Peter Marshall's Blog

Castro and Cuba

By Peter Marshall

photographed by Alberto Korda in 1961

The ‘Jefe Maximo’ (Supreme Leader) Fidel Castro is dead. He may have become been a towering figure in the 20th century but for many he was a highly controversial and divisive one. His brother Raúl, aged 85 and head of the military forces, continues as president of Cuba. The ‘Communist’ regime totters but for the moment lives on.

The Cuban Revolution in 1959, against the corrupt dictatorship of Batista which had turned Cuba into a playground for rich Americans and was run largely by the Mafia, was a genuine revolution. It eventually nationalised American-owned industries, provided food for all, brought about greater social and racial equality, and delivered free medicine and education. But they were at a cost.

Castro, with Che Guevara, at his side, at first promised free elections but soon the regime declared itself as Marxist-Leninist and was ruled by the Communist Party with Castro at its helm. It became forever closer to the Soviet Union with which it exchanged sugar and tobacco (its principal products) for oil and weapons. Increasingly, it became a thorn inside the US government, a troublesome boy in its backyard.

Although anarchists and libertarian socialists at first supported the revolution which seemed popular and from below,  they were early on imprisoned or forced into exile. The explosion of experimental art and film soon felt the dead hand of censorship.  Castro and the regime allowed no dissent, and outlawed any person who was not seen as a straight revolutionary like themselves, particularly lesbians and homosexuals.

 At the same time, Cuban forces repulsed the US-backed invasion of Cuban exiles at the Bay of Pigs. Castro survived many CIA attempts on his life, including, famously, an exploding cigar. In the 1962 the Cuban Missile Crisis, when Castro allowed Soviet weapons on its soil, brought the world to the brink of nuclear war.  J.F. Kennedy was ready to use nuclear weapons if the missiles were not withdrawn, and Castro admitted later that he was prepared to see Cuba destroyed and a good part of the human species obliterated if the Americans invaded the island.  Khrushchev, however, blinked first and the nuclear missiles were withdrawn.

The Cuban regime became a great exporter of revolution, particularly to Africa and South America. Its involvement in Angola certainly speeded up the demise of the South African apartheid regime. As is well known, Che Guevara, an icon of his age, died in the jungles of Bolivia, forever a guerrilla of international socialism. He may have promised to turn work into ‘meaningful play’, create the ‘New Man’(sic)  and wished to motivate people by moral rather than material incentives, but this has not come to pass in Cuba nor elsewhere.

In more recent times, Mandela of South Africa, Hugo Chávez, former president of Venezuela, and Evo Morales, president of Bolivia, have among others admired Castro and his regime. But despite the tinkering of President Obama, the American economic blockade remains in place and Guantánamo Bay is still open. Trump has called Castro a ‘brutal dictator’. The slight thaw in relations between America and Cuba is unlikely to continue for the time being.

I have written two books about Cuba, one called Into Cuba, with the photographer Barry Lewis, and the other entitled Cuba Libre: Breaking the Chains? They were based on several visits to the country in the eighties. The former book went through two editions and was translated into three languages, and published in the US by Alfred Van Der Marck. The latter went through three editions and was published in the US by Faber and in Spanish by the Mexican publisher Diana. I was interested at the time in so-called independent examples of socialism. It was even arranged for me to meet Castro but instead I had to content myself with the Minister of Culture who had fought with him in the hills.

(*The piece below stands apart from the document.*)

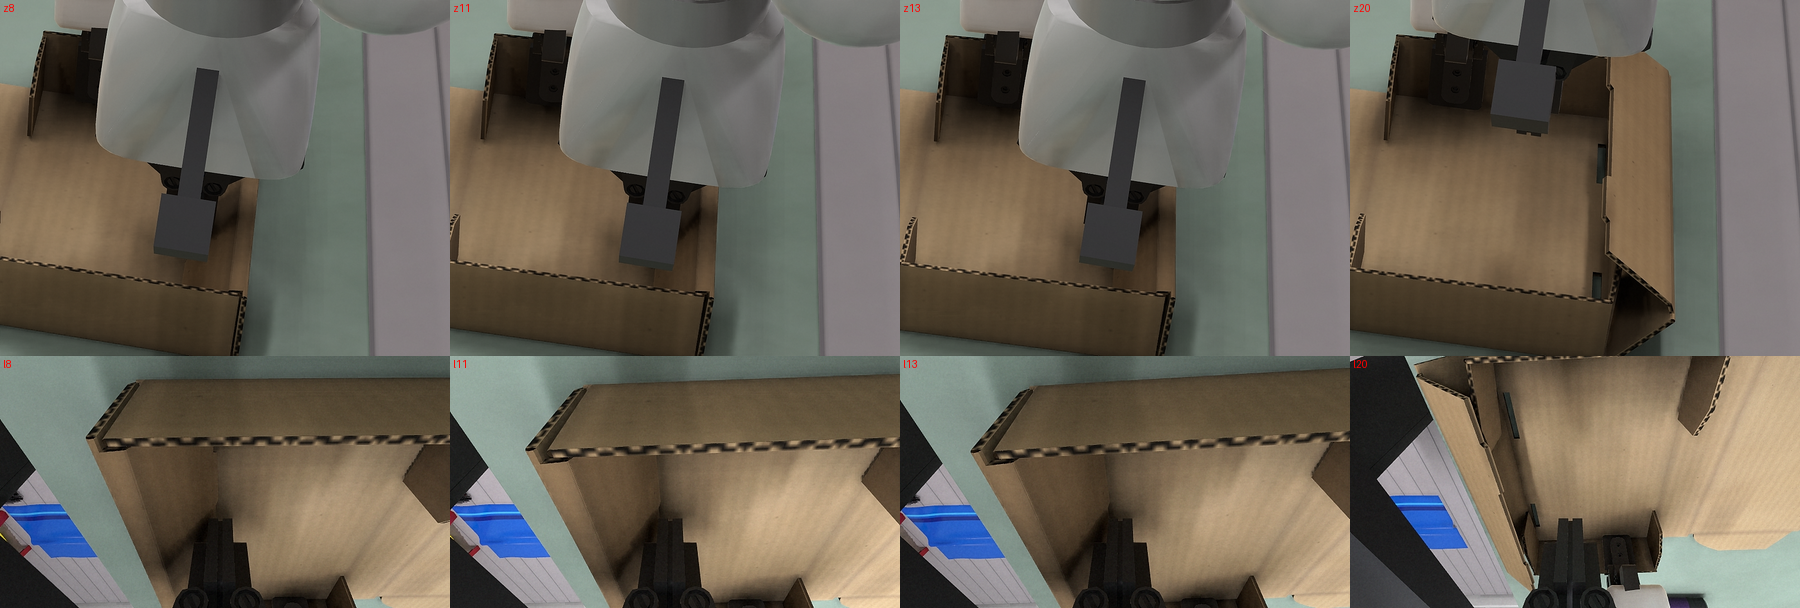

The question – ‘Breaking the Chains?’  –  is crucial. In both books I tried to show that the Cuban Revolution is very recent and, for many centuries, Cuban society and culture evolved independently in a wonderful mix of what has been called the African drum and the Spanish guitar.  The revolution itself has undoubtedly brought many gains, notably in greater solidarity with other countries and at home, in social and racial equality and in free education and medicine (with literacy rates and life expectancy comparable to those of Europe).

 At the same time, it has been at a terrible cost, with dire curbs on personal autonomy and the freedom of thought, expression and assembly.

I do not want to go back to the island, despite my appreciation of the Cuban people and their deep-rooted culture, as long as the Castro regime and family are in power. The country remains a one-party, top-down State ruled from the centre by obscure and dogmatic bureaucrats with their fingers in all aspects of everyday life.

The great tragedy of the Cuban Revolution is that the original libertarian and democratic ideals have not been realized.  Perhaps they will be one day. One can always hope.